The uptake of the intervention itself is also promising given the opt-in procedure that was used and the eligibility criteria that were applied. Many insufficiently active people are not ready to change important behaviours and are therefore unlikely to volunteer for a study such as this [42]. Nevertheless, the individuals who did enroll in the study still needed to make those changes and we were able to demonstrate effectiveness in this group due to the robust nature of the RCT study design. This strengthens confidence in the transferability and scalability of our findings. In the H4U study we demonstrated the efficacy of PA telephone coaching in self-selected sample of ambulatory care patients [14]; in this study we have demonstrated its effectiveness when used as the end point in a referral pathway starting with consultant surgeons working in ambulatory secondary care.
The participant retention rate in this study was high, with only 12 participants lost to follow-up.
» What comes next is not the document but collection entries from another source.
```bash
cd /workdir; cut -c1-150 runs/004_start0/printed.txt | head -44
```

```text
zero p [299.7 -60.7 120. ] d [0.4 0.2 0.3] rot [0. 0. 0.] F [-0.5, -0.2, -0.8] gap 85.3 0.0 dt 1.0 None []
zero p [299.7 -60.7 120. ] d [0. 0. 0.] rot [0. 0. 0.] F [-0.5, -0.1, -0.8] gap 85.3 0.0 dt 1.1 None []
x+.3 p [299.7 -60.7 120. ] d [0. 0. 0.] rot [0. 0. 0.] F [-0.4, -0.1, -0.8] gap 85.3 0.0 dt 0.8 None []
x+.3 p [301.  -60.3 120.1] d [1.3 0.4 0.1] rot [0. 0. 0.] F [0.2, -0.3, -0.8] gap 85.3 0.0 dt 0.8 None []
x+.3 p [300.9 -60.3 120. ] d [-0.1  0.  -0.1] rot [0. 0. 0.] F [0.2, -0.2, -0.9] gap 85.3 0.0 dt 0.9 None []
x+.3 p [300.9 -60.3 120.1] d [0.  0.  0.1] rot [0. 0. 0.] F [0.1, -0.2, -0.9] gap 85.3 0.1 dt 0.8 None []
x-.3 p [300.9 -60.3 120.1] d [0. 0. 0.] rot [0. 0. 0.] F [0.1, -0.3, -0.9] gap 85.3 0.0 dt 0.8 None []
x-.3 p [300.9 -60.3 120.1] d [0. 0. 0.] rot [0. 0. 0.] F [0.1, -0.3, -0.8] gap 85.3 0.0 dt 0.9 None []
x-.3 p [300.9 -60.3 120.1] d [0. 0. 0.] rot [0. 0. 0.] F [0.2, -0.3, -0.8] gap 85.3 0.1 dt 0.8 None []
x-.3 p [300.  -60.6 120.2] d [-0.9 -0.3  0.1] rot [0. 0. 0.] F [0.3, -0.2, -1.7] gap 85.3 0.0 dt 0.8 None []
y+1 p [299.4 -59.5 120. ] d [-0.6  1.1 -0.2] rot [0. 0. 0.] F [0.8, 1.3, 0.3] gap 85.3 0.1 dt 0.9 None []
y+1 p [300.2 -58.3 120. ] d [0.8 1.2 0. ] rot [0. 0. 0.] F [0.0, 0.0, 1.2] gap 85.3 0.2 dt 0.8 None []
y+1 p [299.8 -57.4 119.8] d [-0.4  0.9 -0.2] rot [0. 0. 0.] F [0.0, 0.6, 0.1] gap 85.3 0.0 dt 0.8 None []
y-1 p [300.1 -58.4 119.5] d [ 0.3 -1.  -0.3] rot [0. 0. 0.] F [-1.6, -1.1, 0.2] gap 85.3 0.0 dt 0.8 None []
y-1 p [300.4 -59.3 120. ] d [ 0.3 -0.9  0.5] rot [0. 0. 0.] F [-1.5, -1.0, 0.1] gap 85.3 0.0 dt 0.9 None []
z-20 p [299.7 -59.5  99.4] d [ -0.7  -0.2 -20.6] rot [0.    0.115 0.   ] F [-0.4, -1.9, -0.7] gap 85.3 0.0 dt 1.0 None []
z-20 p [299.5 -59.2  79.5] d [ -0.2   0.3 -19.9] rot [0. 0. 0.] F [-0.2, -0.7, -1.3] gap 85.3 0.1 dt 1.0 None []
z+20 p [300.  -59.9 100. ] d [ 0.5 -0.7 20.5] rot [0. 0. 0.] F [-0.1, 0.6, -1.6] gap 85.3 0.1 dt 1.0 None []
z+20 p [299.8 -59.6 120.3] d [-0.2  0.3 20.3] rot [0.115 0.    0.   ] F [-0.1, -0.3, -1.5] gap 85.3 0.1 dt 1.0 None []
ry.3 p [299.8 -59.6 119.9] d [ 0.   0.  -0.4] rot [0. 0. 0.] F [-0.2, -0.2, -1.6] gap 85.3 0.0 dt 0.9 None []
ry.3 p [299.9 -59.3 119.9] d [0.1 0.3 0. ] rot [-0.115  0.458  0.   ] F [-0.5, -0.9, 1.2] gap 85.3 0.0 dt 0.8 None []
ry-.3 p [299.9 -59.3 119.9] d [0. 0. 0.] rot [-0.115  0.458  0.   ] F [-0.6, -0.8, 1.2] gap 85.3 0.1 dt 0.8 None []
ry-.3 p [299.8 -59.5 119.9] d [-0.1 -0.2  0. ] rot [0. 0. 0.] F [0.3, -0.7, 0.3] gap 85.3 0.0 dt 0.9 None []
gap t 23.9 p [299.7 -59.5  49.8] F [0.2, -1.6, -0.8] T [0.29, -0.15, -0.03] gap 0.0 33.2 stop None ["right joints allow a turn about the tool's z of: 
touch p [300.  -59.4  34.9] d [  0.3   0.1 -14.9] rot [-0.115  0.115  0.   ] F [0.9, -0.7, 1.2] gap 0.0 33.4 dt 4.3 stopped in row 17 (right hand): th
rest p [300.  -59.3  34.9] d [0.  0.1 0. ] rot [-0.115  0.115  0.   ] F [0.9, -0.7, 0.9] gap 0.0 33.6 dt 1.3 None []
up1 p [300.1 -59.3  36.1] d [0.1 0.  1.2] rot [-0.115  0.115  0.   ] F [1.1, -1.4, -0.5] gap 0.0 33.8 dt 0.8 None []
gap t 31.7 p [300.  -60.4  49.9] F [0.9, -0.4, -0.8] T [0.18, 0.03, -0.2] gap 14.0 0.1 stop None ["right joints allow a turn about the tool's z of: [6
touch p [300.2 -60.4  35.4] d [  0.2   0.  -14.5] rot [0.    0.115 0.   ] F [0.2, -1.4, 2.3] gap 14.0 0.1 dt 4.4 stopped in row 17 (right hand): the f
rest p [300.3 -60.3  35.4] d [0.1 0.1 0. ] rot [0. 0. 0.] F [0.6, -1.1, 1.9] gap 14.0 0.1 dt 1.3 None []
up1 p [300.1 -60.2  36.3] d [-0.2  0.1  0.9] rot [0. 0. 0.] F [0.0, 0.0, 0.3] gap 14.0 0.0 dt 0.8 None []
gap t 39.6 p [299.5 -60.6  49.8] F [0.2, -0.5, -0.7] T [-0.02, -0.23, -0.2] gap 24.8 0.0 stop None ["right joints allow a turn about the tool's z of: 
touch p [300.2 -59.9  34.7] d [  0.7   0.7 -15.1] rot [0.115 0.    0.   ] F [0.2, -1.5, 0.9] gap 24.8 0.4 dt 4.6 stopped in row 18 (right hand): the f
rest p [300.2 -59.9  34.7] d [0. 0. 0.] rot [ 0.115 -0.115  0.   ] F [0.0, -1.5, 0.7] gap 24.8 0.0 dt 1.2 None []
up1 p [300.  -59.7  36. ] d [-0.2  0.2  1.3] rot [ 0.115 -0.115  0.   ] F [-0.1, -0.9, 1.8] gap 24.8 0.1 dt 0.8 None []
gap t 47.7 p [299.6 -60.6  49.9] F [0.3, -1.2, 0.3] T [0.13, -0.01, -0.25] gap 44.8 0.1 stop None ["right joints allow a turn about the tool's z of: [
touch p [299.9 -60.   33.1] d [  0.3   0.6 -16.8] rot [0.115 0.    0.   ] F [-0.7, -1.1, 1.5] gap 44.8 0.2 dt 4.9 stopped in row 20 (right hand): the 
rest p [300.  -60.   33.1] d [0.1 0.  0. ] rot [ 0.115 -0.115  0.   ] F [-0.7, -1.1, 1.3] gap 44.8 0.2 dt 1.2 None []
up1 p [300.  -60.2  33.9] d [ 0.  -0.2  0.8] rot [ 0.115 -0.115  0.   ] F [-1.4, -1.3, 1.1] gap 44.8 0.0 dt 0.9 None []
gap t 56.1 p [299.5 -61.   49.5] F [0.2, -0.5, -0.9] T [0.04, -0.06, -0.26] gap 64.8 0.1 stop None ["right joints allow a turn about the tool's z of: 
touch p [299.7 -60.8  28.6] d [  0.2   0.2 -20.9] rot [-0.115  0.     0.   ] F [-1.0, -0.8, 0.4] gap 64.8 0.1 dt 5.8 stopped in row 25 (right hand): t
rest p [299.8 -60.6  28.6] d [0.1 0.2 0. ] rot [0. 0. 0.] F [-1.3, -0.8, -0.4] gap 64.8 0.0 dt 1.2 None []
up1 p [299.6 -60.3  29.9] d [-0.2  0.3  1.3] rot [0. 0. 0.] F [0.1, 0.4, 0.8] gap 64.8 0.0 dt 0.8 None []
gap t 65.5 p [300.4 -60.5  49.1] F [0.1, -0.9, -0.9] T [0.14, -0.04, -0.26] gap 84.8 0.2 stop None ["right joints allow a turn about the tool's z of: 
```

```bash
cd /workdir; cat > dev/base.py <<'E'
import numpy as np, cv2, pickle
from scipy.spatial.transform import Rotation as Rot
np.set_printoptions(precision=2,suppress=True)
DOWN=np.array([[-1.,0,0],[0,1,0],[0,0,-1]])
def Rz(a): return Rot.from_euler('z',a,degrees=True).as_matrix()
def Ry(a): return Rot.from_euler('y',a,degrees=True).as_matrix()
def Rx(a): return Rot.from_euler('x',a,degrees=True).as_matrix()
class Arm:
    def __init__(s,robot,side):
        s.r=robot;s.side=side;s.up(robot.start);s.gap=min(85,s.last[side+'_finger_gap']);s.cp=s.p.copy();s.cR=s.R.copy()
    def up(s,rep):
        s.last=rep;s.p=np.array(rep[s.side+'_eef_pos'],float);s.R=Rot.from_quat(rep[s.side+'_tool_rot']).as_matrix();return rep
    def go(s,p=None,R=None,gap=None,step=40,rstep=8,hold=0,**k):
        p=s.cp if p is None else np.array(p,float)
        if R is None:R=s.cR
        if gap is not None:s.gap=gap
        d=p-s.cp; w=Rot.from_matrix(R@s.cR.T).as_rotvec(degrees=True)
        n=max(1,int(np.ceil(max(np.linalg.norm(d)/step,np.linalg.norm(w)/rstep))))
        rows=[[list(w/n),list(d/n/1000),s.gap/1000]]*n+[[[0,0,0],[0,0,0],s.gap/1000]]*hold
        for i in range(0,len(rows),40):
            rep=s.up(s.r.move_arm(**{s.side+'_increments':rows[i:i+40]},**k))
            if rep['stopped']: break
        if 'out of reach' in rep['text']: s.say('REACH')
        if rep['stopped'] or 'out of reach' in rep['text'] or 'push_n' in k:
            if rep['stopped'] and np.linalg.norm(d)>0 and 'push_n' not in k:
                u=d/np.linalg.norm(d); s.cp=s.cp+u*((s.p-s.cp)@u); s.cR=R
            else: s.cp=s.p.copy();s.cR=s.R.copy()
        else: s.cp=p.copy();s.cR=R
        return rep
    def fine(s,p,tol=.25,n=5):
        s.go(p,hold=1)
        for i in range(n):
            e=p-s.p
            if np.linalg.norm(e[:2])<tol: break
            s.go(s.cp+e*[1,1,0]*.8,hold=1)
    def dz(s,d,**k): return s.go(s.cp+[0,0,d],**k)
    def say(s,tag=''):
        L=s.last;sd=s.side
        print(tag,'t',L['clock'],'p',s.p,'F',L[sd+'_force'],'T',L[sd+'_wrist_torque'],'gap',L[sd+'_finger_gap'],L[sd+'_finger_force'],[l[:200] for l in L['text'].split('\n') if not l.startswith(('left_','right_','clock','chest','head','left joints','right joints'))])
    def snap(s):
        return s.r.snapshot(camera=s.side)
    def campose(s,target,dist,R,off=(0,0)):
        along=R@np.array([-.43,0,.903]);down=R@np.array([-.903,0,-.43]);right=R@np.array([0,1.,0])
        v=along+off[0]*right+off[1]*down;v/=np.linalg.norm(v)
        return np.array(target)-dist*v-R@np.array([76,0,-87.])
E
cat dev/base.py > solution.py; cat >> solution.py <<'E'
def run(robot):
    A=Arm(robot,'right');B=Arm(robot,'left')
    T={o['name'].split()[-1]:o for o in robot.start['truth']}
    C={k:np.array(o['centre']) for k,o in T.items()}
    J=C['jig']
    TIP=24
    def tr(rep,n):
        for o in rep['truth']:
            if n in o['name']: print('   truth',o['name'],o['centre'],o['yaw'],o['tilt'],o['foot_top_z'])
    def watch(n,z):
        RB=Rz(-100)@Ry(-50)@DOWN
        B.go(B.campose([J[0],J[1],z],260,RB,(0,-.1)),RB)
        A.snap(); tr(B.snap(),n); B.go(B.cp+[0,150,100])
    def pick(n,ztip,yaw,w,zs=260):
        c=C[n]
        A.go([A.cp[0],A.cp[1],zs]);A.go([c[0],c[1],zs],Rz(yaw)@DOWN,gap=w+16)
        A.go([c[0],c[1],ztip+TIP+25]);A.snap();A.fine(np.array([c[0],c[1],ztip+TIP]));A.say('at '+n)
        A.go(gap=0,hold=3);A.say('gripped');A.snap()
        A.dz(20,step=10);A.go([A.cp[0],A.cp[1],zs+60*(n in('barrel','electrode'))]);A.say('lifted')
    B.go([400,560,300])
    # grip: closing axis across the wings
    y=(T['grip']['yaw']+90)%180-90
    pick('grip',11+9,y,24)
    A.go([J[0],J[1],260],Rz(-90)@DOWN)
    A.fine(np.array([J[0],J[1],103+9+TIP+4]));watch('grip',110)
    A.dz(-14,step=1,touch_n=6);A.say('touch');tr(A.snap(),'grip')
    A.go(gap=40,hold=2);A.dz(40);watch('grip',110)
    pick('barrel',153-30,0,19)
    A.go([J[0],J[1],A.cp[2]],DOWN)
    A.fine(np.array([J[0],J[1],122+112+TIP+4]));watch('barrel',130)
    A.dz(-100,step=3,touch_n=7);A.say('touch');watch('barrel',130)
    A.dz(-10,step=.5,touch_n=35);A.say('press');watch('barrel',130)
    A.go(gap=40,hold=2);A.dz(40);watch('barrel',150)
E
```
Intervention adherence rate was also high, with 96% of participants receiving all 5 sessions of telephone coaching. The use of objectively measured PA at all time points was a considerable strength of the study, offering precise estimates of PA intensity. For a regional hospital, delivering the PA intervention via telephone permitted extending the reach to both geographically and socially disadvantaged areas. A limitation of the study may be the involvement of only one hospital, though this permitted the continuation of a previous body of work towards integrating preventive health in that hospital. Additionally, the broad generalizability of these findings might be difficult because the majority of participants were female and obese.